Over the last few weeks, I’ve discussed nearly every aspect of inflation itself, including two of its variations (demand-pull and cost-push inflation). Today, I’ll be exploring the final type of inflation, built-in inflation. This might be the most ironic and is by far the most self-fulfilling concept I’ve explored in one of my articles.


As a reminder, inflation is a decrease in purchasing power, meaning one dollar will be able to buy less and less as time passes. Inflation has been present throughout recent history, and will likely remain present for years to come.


Inflation degrades the “value” of cash over time, so large savings kept in cash will be worth “less” as time passes. The same item that was, say $5 in 1990, will cost $10 in 2021, despite there being no change in the item itself. Instead, due to inflation, the purchasing power of one dollar decreased over 30 years.


Now, onto built-in inflation. Unlike demand-pull and cost-push inflation, built-in inflation doesn’t have a tangible basis (changes in the money supply, increase in raw material pricing). Instead, built-in inflation occurs due to expectations.


There are two driving factors behind built-in inflation. The first is inflationary expectations. This means people expect inflation and therefore try to change their actions to adjust for it. What exactly does this entail? Well, companies expect inflation to occur, so to ensure their real (inflation-adjusted) profits stay the same, they increase prices. Similarly, workers expect inflation to occur and expect their wages to rise so they can afford changes in pricing. As such, because so many institutions expect inflation, and act to mitigate the expected effects by raising prices, they play an active role in implementing inflation (a general rise in prices). Ironic, right?


Similarly, the second driving factor for built-in inflation is the conflict between employers and employees when it comes to wages. Employees that expect inflation request higher prices, which leads to decreased profit margins for employers, as higher wages mean higher operating costs. Employers, to maintain their profits while also meeting the demands of workers, raise the prices of their goods. Consumers see increasing prices, and demand increased wages because their cost of living increased. This leads to employers raising prices, and the cycle continues. As I said, very self-fulfilling :P.

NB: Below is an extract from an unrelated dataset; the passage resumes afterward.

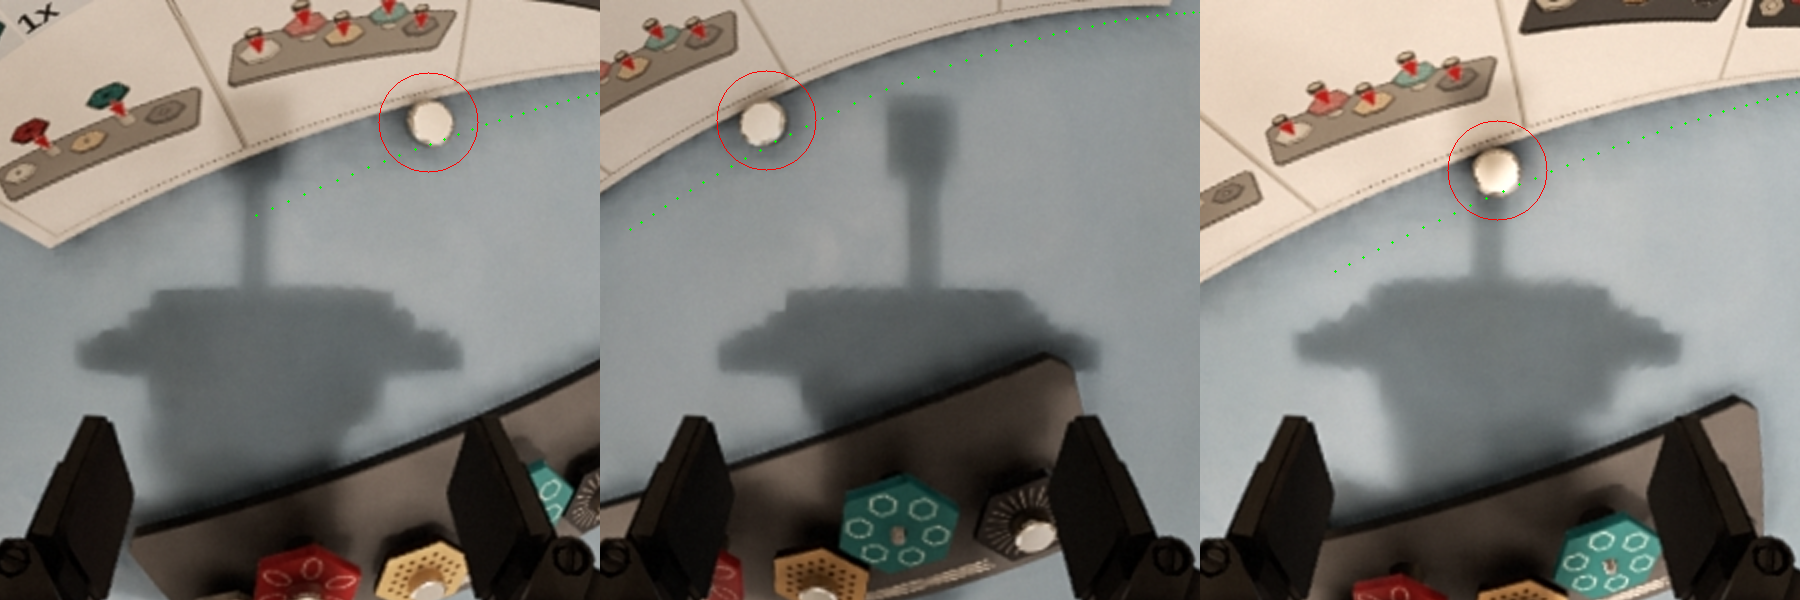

In summary, built-in inflation results from expectations of inflation. Consumers and workers expect inflation and demand higher wages, leading companies to increase prices, which raises the overall cost of living, which, in turn, leads consumers and workers to demand higher wages, causing a positive feedback loop. I hope this article was helpful, and now that we’ve explored all the different aspects of inflation, I’ll be explaining a few different ways to battle inflation in the coming weeks. Thanks for reading, and I'll catch you in the next one.